La democracia republicana ha perdido honorabilidad porque ha perdido eficacia operativa. Quienes debían resguardarla la han envilecido. Y ello no sólo ha sido obra del oficialismo. También hay que contar a muchos de sus adversarios entre los que han hecho aportes decisivos a la ruina de ese ideal. Así como la ambición no reconoce divisas partidarias, tampoco las reconocen la perversión y la ineptitud.
Este fracaso en el logro de una transición eficiente desde el Estado represor y autoritario a una democracia representativa está en la raíz de la inconsistencia republicana de la sociedad argentina.
Entre la palabra que ordena acallar toda disidencia y la que desafía la intolerancia y la censura, se abre una grieta histórica que solo una educación cívica renovada puede contribuir a cerrar. Y en ello, lamentablemente, los partidos opositores tienen, por el momento, mucho que aprender y poco que enseñar.

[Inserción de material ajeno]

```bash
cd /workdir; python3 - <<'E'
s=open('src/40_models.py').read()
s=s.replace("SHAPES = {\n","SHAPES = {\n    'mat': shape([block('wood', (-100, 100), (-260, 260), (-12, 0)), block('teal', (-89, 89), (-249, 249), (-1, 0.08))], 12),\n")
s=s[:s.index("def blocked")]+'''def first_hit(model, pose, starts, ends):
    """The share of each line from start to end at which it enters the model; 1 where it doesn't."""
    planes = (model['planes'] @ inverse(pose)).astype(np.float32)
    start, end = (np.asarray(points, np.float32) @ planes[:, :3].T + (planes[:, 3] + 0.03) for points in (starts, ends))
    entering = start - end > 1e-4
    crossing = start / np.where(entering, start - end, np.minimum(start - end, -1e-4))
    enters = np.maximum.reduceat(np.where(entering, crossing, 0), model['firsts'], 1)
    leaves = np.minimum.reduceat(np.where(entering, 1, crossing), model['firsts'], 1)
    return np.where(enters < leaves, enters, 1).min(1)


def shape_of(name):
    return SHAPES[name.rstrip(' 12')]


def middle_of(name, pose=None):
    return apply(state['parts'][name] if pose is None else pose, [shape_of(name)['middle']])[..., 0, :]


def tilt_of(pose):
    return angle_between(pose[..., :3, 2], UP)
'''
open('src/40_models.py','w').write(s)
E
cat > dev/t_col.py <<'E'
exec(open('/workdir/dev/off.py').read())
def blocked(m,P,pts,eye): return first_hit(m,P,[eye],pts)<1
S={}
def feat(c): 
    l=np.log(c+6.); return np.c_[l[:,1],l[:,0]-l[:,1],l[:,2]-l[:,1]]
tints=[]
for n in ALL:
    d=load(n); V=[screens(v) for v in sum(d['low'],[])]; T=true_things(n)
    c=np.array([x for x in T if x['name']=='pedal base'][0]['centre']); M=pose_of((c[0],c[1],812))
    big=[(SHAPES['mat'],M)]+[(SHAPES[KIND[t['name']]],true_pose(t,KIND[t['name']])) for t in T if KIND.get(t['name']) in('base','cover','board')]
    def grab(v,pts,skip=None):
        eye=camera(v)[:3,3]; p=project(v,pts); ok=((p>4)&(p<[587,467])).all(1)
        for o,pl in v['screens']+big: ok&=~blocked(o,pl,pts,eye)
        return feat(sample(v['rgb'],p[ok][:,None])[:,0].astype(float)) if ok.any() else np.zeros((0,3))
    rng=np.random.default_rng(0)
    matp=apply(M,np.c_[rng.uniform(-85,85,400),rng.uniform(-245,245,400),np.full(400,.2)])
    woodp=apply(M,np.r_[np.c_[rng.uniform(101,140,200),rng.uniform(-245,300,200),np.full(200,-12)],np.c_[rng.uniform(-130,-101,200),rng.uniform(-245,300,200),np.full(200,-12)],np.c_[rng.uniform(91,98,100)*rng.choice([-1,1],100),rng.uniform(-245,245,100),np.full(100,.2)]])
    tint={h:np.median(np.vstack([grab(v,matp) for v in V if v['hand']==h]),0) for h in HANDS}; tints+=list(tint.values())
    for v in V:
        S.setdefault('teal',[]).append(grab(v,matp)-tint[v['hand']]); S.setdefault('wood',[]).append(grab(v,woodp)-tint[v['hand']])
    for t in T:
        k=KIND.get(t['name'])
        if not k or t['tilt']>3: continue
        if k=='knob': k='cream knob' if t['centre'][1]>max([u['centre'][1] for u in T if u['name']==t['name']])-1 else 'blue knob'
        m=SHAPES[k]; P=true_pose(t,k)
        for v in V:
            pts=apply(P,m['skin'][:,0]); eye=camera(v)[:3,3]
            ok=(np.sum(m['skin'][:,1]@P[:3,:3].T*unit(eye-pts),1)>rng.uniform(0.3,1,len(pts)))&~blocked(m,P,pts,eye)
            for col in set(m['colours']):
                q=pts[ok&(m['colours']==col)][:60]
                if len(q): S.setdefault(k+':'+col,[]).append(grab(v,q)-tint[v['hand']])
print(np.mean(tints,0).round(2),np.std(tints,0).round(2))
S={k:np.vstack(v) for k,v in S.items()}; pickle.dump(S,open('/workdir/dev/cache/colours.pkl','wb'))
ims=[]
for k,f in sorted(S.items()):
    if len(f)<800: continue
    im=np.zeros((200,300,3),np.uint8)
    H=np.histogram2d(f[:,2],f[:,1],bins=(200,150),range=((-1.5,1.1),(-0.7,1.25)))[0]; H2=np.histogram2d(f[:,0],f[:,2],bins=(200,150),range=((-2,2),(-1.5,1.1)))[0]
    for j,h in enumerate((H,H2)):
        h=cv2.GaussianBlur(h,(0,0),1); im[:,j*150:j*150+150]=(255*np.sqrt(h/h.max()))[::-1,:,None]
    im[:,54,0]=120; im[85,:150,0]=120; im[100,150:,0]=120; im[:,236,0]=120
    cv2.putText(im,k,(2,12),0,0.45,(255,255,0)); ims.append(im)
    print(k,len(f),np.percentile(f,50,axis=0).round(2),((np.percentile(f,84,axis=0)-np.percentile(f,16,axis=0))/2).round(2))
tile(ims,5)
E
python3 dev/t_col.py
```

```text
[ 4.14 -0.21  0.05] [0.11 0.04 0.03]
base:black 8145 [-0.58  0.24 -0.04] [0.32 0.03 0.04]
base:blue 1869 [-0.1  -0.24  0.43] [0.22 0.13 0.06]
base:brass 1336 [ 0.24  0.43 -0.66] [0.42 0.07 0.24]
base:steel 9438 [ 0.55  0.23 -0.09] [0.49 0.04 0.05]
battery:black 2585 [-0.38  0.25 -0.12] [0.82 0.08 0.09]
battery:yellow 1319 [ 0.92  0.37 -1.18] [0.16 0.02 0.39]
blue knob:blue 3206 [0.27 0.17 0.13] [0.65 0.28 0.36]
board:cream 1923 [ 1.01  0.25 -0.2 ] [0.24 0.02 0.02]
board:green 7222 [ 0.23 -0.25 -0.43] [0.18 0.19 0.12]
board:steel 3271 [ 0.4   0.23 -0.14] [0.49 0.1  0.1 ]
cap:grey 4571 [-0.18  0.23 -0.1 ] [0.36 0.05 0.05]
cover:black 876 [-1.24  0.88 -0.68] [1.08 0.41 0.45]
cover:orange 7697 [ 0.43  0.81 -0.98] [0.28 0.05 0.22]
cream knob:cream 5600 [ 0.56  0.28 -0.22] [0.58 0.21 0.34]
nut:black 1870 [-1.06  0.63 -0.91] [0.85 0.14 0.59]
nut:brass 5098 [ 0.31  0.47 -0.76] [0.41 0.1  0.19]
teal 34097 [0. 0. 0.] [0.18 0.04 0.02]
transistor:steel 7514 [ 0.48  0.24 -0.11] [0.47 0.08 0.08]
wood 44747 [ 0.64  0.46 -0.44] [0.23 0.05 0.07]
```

La Argentina debe modernizar sus problemas. Le falta para lograrlo una dirigencia política capaz de diagnosticar con precisión las causas de nuestros desaciertos históricos sin caer en enfrentamientos recíprocos que debiliten su significación y el alcance de ese diagnóstico. Todavía hoy el país se debate entre dos riesgos predominantes. Por un lado, el que consiste en la fascinación por el error y su repetición. Por otro, en una falta de consensos básicos capaces de generar coincidencias francas en torno al reconocimiento de lo que es indispensable hacer. No hay otro modo de reunir los retazos en que hoy consiste la oposición.
El porvenir no es una ofrenda mecánica ni gratuita que brinda el paso del tiempo. Es el fruto venturoso, arduo, de la capacidad que evidencian los pueblos de reorientar su marcha tras haber perdido el rumbo y entender por qué fue eso lo que les sucedió.